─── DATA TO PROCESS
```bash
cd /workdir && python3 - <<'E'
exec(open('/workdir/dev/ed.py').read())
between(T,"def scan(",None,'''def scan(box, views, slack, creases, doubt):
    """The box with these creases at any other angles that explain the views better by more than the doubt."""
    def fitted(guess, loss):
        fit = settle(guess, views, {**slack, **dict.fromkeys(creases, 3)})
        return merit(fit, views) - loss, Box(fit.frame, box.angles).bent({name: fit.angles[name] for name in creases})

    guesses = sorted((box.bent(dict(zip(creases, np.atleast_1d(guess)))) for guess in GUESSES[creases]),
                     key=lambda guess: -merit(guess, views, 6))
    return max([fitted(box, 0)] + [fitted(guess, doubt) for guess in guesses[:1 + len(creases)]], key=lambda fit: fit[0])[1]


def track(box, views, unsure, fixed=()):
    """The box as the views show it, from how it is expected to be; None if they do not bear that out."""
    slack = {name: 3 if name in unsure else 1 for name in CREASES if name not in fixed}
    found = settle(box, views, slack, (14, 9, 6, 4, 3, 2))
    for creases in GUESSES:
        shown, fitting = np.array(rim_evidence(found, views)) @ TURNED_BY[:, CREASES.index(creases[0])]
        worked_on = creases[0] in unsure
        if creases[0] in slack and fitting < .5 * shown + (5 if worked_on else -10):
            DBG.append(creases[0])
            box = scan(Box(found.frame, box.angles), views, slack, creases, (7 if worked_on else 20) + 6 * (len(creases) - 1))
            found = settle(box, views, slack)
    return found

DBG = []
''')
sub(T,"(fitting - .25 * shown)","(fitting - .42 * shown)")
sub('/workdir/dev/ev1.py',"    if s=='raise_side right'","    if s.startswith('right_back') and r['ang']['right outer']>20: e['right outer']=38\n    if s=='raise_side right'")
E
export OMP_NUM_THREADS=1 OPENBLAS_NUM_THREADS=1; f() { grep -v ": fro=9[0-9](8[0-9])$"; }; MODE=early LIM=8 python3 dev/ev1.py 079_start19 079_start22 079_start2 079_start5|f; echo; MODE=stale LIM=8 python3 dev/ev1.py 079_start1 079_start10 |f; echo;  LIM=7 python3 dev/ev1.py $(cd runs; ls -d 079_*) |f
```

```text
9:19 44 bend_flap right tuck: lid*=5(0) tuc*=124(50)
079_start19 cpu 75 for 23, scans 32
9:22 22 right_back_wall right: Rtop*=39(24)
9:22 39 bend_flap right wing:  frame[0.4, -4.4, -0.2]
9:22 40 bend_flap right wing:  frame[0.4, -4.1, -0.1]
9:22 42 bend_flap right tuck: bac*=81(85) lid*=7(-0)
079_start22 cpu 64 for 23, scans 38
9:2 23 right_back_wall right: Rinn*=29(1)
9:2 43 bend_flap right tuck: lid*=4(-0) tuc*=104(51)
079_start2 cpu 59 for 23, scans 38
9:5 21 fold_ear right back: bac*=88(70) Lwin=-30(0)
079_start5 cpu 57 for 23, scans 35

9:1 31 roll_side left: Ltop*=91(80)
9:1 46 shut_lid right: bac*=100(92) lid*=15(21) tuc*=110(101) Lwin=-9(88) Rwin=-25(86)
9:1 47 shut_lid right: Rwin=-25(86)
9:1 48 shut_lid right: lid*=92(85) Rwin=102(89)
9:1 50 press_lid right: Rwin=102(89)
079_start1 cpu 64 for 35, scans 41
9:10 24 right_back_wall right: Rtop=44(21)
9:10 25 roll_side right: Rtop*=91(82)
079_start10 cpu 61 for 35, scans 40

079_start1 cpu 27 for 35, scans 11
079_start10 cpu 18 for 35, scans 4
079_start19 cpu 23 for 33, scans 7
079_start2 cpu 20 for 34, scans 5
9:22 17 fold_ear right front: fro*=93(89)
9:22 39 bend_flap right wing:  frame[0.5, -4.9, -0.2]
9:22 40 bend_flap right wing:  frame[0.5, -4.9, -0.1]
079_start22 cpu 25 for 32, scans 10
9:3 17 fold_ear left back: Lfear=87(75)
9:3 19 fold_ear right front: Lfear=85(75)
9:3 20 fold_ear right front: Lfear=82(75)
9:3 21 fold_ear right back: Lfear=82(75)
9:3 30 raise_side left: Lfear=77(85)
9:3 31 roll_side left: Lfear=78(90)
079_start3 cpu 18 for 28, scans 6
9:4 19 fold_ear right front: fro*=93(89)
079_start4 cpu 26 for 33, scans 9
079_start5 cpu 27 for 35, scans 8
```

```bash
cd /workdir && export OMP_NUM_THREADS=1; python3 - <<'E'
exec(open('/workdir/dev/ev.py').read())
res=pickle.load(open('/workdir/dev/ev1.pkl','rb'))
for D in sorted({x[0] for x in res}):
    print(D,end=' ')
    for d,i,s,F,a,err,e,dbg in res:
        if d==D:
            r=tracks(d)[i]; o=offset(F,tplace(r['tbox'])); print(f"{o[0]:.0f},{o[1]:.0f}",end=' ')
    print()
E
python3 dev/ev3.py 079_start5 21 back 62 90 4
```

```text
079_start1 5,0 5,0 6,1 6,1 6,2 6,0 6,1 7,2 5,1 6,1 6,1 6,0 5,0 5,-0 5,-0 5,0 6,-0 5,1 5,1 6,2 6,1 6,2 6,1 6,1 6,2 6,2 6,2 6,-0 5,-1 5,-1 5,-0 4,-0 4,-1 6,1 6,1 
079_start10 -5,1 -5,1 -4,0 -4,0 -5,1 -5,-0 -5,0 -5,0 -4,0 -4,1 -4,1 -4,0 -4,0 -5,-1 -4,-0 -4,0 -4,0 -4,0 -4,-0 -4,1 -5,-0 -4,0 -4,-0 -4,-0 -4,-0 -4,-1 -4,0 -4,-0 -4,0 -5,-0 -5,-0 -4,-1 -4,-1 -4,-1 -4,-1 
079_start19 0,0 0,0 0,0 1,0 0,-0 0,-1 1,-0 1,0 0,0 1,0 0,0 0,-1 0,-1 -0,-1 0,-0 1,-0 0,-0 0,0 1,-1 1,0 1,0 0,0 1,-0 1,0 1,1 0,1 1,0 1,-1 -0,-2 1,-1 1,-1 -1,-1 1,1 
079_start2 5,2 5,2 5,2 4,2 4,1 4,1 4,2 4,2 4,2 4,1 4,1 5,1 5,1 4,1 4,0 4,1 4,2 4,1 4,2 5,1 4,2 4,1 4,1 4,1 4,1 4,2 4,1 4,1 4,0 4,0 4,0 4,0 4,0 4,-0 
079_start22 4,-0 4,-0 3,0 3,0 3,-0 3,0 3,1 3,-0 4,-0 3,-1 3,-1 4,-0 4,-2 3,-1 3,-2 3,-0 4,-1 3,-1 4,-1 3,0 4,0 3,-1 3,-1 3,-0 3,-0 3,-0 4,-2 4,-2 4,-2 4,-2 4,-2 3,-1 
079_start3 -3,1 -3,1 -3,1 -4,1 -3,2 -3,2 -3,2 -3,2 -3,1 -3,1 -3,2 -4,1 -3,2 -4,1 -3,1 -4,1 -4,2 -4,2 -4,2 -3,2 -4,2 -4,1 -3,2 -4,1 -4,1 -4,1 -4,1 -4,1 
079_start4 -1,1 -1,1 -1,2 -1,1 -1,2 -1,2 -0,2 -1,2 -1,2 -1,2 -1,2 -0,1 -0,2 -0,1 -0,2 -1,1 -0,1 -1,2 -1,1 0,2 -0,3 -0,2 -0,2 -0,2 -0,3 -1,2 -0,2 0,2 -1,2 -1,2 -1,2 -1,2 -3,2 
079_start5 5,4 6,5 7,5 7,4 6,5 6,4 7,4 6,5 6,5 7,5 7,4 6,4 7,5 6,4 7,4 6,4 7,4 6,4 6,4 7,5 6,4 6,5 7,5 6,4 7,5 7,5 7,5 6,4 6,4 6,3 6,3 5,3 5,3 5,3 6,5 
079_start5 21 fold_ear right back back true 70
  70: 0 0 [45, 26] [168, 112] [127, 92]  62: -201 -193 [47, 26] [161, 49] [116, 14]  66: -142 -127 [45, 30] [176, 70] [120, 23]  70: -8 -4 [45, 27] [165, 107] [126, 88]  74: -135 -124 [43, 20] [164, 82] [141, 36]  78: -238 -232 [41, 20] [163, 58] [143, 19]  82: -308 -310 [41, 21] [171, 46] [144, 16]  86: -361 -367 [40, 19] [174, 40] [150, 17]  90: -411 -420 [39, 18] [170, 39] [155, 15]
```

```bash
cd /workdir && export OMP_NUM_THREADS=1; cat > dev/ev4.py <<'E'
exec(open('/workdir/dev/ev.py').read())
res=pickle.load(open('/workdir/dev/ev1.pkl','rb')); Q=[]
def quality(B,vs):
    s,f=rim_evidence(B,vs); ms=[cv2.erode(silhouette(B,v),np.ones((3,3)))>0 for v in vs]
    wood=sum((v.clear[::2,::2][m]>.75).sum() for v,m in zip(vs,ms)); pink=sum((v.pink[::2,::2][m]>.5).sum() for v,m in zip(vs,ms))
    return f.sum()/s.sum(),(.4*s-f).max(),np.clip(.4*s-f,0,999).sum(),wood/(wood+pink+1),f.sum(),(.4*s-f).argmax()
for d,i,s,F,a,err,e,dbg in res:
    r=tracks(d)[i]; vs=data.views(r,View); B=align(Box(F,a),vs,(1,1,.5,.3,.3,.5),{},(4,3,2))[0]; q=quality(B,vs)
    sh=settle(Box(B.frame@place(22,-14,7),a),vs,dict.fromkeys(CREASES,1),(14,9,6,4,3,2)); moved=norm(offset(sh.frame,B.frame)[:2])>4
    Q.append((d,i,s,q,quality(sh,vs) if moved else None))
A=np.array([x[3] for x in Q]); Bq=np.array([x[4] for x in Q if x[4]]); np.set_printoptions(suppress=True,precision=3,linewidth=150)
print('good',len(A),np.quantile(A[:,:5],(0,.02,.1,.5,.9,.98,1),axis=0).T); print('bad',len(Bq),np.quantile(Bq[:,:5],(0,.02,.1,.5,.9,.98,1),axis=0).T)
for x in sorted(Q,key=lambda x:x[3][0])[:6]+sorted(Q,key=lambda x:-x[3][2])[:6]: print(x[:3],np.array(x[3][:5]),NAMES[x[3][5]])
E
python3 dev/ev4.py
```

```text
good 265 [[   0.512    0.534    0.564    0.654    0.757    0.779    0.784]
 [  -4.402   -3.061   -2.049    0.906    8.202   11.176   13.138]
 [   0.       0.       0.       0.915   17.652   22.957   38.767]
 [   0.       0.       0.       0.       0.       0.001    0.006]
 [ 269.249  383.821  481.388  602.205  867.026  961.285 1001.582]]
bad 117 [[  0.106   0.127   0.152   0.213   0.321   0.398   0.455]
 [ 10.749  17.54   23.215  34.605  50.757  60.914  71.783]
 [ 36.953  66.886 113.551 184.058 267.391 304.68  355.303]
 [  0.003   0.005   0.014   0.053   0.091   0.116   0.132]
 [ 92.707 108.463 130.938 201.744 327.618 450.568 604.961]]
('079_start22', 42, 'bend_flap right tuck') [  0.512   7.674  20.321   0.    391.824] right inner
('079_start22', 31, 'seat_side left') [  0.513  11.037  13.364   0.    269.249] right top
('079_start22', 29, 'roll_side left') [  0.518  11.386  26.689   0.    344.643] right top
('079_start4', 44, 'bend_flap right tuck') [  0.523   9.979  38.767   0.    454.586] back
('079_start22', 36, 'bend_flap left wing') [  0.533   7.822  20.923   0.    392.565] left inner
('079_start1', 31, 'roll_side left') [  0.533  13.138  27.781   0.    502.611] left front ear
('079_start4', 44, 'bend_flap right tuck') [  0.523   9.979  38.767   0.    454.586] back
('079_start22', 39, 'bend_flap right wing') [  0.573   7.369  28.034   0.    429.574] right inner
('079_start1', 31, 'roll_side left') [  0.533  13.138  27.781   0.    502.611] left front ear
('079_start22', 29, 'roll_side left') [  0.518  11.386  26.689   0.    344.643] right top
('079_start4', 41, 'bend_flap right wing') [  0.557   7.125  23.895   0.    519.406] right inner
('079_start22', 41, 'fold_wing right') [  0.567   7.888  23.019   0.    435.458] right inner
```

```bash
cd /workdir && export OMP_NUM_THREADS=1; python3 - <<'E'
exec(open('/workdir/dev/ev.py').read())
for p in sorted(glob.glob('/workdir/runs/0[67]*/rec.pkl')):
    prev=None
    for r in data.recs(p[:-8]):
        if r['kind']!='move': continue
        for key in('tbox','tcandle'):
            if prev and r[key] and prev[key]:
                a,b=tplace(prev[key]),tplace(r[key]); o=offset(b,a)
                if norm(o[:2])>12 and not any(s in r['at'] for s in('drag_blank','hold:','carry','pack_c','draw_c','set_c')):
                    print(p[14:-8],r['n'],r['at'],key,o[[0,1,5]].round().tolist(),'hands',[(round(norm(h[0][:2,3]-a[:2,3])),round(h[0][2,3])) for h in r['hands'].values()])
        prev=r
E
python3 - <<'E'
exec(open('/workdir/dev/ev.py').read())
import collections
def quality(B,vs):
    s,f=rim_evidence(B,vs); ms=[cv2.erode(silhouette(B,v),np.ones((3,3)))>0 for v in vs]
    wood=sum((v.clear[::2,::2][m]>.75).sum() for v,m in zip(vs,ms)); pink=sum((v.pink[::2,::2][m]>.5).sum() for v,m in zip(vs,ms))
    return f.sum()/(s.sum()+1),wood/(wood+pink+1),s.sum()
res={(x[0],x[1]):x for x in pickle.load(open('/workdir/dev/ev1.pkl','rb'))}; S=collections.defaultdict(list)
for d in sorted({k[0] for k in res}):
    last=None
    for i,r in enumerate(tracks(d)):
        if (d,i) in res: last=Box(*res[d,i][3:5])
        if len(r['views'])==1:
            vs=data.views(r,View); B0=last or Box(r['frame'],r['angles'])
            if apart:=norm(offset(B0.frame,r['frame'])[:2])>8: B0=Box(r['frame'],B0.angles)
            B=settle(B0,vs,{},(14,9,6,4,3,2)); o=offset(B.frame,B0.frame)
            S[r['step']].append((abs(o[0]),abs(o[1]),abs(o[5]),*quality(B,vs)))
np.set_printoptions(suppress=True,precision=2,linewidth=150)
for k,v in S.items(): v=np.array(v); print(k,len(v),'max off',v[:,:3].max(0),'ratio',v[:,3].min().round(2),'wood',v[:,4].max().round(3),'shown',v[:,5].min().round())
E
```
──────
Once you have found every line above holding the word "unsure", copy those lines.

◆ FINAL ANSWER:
def track(box, views, unsure, fixed=()):
    slack = {name: 3 if name in unsure else 1 for name in CREASES if name not in fixed}
        worked_on = creases[0] in unsure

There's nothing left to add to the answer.